Die Forderungen nach einem Ausbau des Gesundheitswesens und einer Vermögensabgabe sprechen diese Punkte zutreffend an. Diese stellen jedoch nicht den Kern der Initiative dar.

Aus unserer Sicht sind jedoch mehrere Punkte fragwürdig:

  1. Es hat weltweit erst einen einzigen kompletten Shutdown gegeben, in Wuhan, China, im Winter letzten Jahres.

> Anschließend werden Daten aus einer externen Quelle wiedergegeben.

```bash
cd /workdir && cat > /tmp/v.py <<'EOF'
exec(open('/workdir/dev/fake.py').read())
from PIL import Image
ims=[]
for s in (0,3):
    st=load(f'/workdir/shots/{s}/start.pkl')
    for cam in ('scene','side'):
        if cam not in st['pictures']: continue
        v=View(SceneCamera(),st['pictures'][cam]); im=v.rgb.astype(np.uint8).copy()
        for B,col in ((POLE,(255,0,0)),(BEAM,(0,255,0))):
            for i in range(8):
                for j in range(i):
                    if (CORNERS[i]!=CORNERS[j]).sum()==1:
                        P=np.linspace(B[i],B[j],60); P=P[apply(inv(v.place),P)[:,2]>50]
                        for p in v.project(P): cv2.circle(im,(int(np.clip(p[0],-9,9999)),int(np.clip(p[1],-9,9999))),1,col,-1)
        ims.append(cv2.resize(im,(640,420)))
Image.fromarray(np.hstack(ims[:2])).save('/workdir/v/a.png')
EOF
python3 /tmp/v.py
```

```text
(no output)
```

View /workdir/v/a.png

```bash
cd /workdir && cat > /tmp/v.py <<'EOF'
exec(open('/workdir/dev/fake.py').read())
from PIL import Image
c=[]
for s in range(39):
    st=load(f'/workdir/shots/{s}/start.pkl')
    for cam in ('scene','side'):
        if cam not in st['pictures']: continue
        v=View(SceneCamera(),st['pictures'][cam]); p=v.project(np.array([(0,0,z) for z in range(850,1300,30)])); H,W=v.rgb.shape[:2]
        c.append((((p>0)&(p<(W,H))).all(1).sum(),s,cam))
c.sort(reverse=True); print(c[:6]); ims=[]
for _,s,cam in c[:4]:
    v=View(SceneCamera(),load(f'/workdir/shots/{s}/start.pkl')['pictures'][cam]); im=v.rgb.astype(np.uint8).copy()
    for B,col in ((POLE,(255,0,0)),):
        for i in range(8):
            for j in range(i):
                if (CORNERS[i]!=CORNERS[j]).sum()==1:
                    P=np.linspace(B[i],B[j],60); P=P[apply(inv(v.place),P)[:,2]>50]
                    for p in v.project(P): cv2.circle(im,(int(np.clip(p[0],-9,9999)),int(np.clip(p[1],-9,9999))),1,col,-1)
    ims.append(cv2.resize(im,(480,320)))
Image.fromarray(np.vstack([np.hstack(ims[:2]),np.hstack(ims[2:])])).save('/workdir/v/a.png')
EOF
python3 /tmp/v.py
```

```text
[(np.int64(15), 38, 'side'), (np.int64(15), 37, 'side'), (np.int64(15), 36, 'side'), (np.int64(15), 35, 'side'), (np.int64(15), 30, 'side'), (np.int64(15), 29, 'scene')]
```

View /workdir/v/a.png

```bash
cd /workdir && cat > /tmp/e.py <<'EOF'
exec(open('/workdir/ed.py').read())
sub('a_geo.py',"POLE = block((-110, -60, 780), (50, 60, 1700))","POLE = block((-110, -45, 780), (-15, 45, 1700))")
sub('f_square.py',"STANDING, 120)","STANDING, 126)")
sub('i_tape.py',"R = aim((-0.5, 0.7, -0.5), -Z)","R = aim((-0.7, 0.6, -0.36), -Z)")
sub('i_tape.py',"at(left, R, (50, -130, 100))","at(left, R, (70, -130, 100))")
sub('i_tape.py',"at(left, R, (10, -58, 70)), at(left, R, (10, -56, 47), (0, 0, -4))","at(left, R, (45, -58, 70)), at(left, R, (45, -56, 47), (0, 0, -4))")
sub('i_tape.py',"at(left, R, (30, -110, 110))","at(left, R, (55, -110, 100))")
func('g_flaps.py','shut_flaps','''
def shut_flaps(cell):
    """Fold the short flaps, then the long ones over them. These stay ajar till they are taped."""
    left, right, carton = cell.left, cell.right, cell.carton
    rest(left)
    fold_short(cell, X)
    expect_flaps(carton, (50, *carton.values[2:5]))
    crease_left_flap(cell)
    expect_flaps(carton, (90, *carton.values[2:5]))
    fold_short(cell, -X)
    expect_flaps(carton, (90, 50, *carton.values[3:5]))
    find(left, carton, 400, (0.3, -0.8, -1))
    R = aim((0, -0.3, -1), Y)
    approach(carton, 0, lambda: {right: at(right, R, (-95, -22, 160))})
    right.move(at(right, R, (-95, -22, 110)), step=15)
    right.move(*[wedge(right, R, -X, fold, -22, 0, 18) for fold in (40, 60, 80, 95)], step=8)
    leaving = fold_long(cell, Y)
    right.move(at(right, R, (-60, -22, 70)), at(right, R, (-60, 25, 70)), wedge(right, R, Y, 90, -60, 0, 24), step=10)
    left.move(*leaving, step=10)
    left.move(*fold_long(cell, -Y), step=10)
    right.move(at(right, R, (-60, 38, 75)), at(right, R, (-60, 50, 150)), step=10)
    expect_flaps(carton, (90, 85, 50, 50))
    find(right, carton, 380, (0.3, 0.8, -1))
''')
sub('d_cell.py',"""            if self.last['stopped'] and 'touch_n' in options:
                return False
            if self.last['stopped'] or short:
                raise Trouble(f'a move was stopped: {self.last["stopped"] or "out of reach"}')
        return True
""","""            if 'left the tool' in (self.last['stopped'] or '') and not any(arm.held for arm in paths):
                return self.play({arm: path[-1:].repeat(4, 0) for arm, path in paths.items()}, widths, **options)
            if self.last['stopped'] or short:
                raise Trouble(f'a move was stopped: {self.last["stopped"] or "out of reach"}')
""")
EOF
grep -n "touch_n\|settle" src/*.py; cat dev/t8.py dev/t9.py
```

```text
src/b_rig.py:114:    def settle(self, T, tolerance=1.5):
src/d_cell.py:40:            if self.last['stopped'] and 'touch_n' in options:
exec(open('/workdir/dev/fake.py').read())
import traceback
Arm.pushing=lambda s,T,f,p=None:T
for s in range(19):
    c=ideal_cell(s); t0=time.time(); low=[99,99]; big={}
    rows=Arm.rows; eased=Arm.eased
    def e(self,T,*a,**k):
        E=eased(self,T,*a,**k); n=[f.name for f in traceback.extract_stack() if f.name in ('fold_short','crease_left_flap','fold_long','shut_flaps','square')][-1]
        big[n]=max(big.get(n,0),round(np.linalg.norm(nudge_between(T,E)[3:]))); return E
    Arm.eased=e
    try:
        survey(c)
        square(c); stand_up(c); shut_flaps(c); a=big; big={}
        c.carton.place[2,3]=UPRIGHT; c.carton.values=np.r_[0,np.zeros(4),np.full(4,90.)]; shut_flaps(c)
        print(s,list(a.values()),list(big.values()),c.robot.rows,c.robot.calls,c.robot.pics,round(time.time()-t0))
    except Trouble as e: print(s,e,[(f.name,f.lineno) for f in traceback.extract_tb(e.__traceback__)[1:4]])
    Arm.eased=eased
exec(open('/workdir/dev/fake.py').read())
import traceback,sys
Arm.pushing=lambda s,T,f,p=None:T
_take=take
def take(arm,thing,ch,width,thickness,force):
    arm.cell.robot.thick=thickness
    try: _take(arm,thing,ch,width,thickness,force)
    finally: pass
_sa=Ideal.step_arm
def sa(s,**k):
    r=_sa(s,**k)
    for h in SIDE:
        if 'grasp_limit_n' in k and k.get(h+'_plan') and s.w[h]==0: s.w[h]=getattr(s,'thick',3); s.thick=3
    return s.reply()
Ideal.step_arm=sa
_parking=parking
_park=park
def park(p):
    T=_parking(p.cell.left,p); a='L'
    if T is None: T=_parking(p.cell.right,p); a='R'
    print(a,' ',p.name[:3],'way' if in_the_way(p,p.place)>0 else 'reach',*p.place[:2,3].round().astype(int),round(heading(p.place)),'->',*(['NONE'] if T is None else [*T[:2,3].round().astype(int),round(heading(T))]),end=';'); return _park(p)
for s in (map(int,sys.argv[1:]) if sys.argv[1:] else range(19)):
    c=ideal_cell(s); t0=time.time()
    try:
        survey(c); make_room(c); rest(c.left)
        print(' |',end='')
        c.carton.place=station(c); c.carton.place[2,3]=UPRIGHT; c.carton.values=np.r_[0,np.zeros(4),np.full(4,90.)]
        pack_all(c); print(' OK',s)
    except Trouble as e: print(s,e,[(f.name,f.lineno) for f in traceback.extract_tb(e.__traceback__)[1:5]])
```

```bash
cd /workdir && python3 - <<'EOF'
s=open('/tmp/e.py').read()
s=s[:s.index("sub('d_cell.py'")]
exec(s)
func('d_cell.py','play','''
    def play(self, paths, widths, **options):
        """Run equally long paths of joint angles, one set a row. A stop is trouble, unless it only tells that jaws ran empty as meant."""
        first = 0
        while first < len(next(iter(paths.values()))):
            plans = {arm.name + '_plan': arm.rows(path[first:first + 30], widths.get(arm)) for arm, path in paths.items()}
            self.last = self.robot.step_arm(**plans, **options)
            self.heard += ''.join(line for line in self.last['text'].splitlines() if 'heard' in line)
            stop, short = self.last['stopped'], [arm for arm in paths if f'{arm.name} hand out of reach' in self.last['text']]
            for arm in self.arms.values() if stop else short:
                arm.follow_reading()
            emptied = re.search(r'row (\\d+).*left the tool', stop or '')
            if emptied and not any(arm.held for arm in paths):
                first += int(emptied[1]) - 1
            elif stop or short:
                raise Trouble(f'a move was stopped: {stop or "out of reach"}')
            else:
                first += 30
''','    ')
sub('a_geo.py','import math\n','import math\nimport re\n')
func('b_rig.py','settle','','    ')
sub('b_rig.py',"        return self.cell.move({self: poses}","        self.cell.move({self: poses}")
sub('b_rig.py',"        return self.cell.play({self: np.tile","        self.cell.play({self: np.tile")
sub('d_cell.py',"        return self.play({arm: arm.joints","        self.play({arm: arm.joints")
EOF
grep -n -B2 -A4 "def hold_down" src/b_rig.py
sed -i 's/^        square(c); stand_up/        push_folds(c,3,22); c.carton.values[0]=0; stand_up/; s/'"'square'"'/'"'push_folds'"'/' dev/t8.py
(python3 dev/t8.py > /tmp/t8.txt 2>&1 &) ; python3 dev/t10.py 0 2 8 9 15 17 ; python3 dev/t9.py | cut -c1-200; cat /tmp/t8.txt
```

Dieser war nur möglich, weil das übrige China die Bevölkerung von Wuhan in der Zeit des Shutdowns versorgt hat. Wer sollte denn die EU versorgen, wenn diese in einen Shutdown geht, wie gefordert wird?
  2. Die „lebenswichtigen“ Betriebe sollen weiter produzieren. Was sind „lebenswichtige“ Betriebe? Es hat sich doch beim jetzigen Lockdown gezeigt, dass z.B. für viele kleine Selbstständige, auch Kulturschaffende ihr Betrieb lebenswichtig war. Wer entscheidet das?
  3. Offensichtlich sollen sich die Staaten dann noch viel mehr verschulden als bislang. Die Initiatoren scheinen die Vorstellung zu haben, dass Geld genug da sei, um eine so riesige Volkswirtschaft wie die der EU stilllegen zu können.
  4. Die erfolgreichen Beispiele von Ländern (oder auch Rostock) mit wenigen Corona-Opfern zeigen, dass bestimmte Maßnahmen erfolgreich waren, die dort von Anfang an durchgeführt wurden: Dazu gehören vor allem Masken Tragen, Kontaktverfolgung, strikte Quarantäne, massenhaftes Testen, Kontrolle von Reisenden. In diesen Punkten haben in Deutschland Bund und Länder fast komplett versagt.
  5. Auf den aktuellen Lockdown reagieren die Menschen auf zwei verschiedene Art und Weisen. Von denen, die in Kurzarbeit sind oder deren Betriebe ganz geschlossen wurden, spüren viele empfindlich die Einkommenseinbußen durch Kurzarbeit oder haben Angst um ihre Existenz, wenn sie sie nicht schon verloren haben. Die anderen, die in Betrieben arbeiten, die nicht geschlossen sind, haben Angst davor, dass es sie auch trifft und dass ihre Betriebe auch dicht machen müssen. Denen nun zu sagen, dass ihre Perspektive sein soll, dass ihr Laden auch dicht macht, kann sie eigentlich nur zur Abwehr führen.
  6. Letztlich zeigt die Forderung nach einem Shutdown keine Handlungsperspektive auf. Auch wenn in dem Aufruf gesagt wird, „dass die Beschäftigten die Maßnahmen in den Betrieben selber gestalten und gemeinsam durchsetzen“ sollen, so ist es doch eine Forderung an den Staat, dass der die Betriebe schließen soll. Wie soll es auch anders gehen? Von einem Generalstreik ist in dem Aufruf jedenfalls nicht die Rede. Nach all der berechtigten Kritik an dem Staatsversagen in der Pandemiebekämpfung soll es doch auf einmal wieder der Saat richten und das sogar europaweit.
  7. Eine Handlungsperspektive können die Beschäftigten nur entwickeln, wenn sie anfangen, sich selbst in den Betrieben für Hygiene- und Abstandsmaßregeln einzusetzen. Sich einzumischen. Sich aktiv um ihren Gesundheitsschutz am Arbeitsplatz zu kümmern. Die Streiks bei Amazon in  Frankreich letztes Jahr gegen den unzureichenden Gesundheitsschutz waren dafür ein Beispiel. Im Grunde wäre das die Aufgabe von Gewerkschaften. Die sind aber diesbezüglich fast komplett abgetaucht und sorgen sich vorrangig um die Standortsicherung. Eigentlich läge hier unsere Aufgabe.

So folgt bei #ZeroCovid  aus einer guten Analyse und berechtigten Kritik letztlich doch wieder ein Appell an die Herrschenden.